We are satisfied the record supports Judge Smith's conclusion that the decision to forgo a diminished capacity argument was one of trial strategy, made after reasonable investigation, including consultation with various mental health professionals. The defense experts opined that defendant knew that hitting R.W. with a hatchet would cause her death and that he intended to cause her death when he struck the blows. Specifically, Dr. Weiss testified defendant had the capacity to form the requisite intent, while Dr. Dougherty opined defendant was capable of appreciating the fact he could kill the victim by hitting her in the head with a hatchet. Since defendant knew that striking the victim with a hatchet would kill her and he struck her with a hatchet intending to cause her death, any diminished capacity did not negate the requisite knowing or purposeful mental state mandated by New Jersey's first-degree murder statute. N.J.S.A. 2C:11-3(a)(1) & (2).

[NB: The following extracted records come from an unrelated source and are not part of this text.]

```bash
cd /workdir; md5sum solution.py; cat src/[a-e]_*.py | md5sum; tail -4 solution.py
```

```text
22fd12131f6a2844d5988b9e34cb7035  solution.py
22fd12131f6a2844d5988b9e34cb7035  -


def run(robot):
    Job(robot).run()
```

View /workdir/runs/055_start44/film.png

Further, under the Strickland test, trial counsel's decision not to pursue a diminished capacity defense is presumed valid. 466 U.S. at 689; 104 S.Ct. at 2065; 80 L.Ed. 2d at 694. Defendant must offer proof to overcome this presumption of validity and prove that counsel's conduct was unreasonable by a preponderance of the evidence. Id. at 694, 104 S.Ct. at 2068, 80 L.Ed. 2d at 698. Defendant has not offered any facts to show that under the circumstances, counsel's decision was not valid. Defendant has merely made the bare assertion that he would have been acquitted but for counsel's decision not to offer a diminished capacity defense during the guilt phase of his trial. Therefore, the first prong of the Strickland/Fritz test for ineffective assistance has not been met.

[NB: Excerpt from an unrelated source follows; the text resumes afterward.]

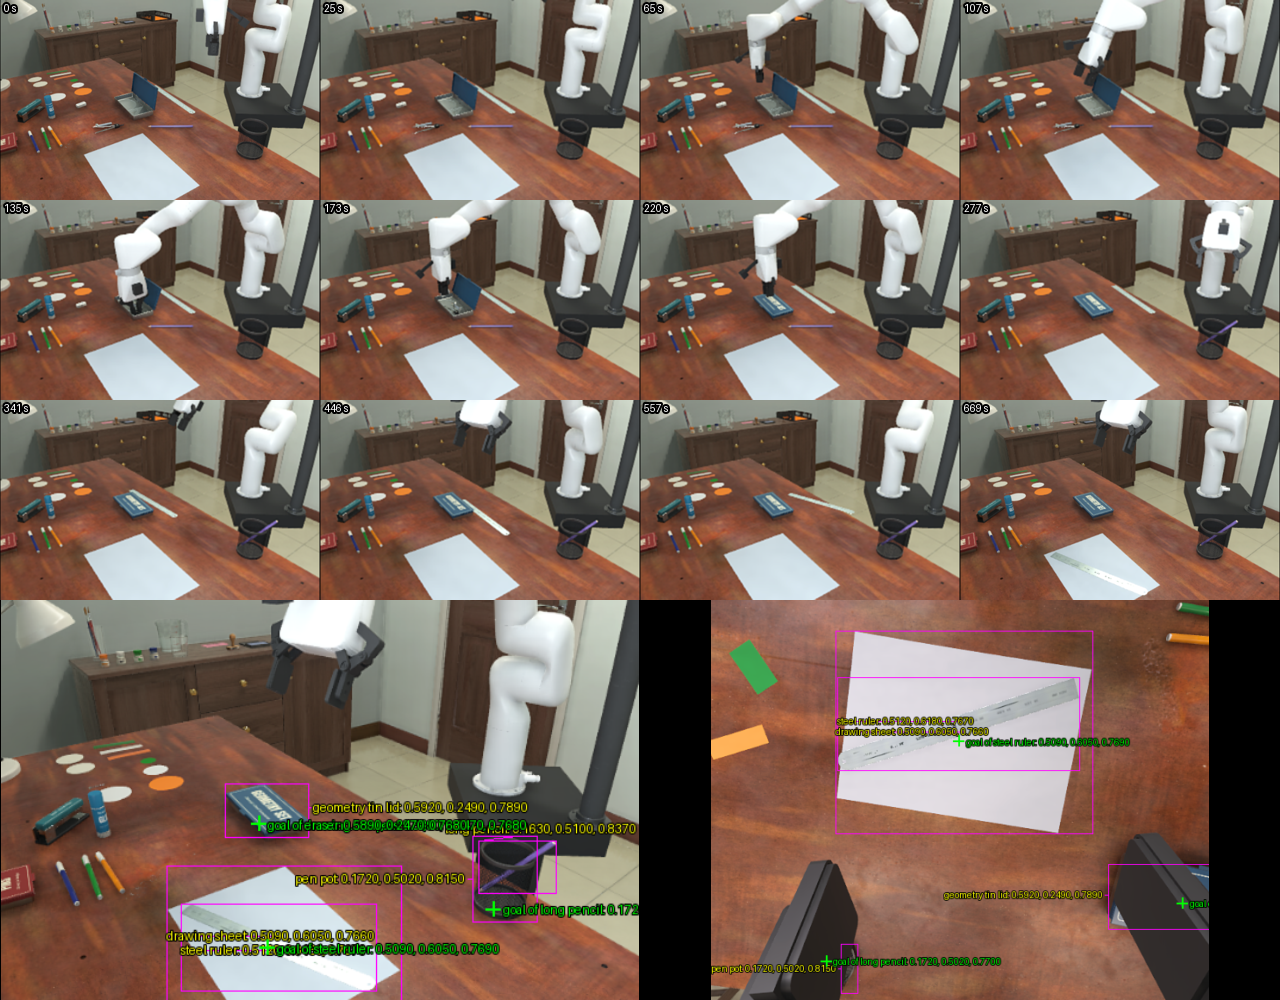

Moreover, even if defendant could satisfy the first prong of the Strickland/Fritz test, the competent evidence before the jury overwhelmingly established defendant's knowing or purposeful conduct when he brutally murdered his girlfriend with a hatchet in her daughter's presence, and then proceeded to vaginally, orally, and anally rape the deceased victim's then fourteen-year-old daughter. Although it is undisputed that defendant was suffering from schizoaffective disorder at the time of the crime, he presented no evidence that the outcome would have been different but for his counsel's alleged unprofessional conduct. Preciose, supra, 129 N.J. at 463-64. Therefore, defendant has not met his burden under the Strickland/Fritz test and Judge Smith did not err when he determined that defendant received effective assistance of trial counsel.
This conclusion also applies to defendant's claim that he did not receive effective assistance of appellate counsel, who defendant claims equally failed to raise diminished capacity, insanity and voluntary intoxication defenses. Because the opinions of the defense experts did not support defendant's position relative to his mental state at the time the crimes were committed, appellate counsel's performance did not fall below the standard of legal representation owed to defendant under Strickland/Fritz.
Finally, given the absence of any expert opinion to support defendant's claim that insanity, diminished capacity and voluntary intoxication should have been advanced, we find no merit to his claim that the trial court should have conducted an evidentiary hearing on the issue of trial counsel's decision not to present these defenses based upon insanity, voluntary intoxication, and diminished capacity. See Id. at 463 (holding no evidentiary hearing is required where a defendant fails to establish a prima facie case of ineffective assistance of counsel).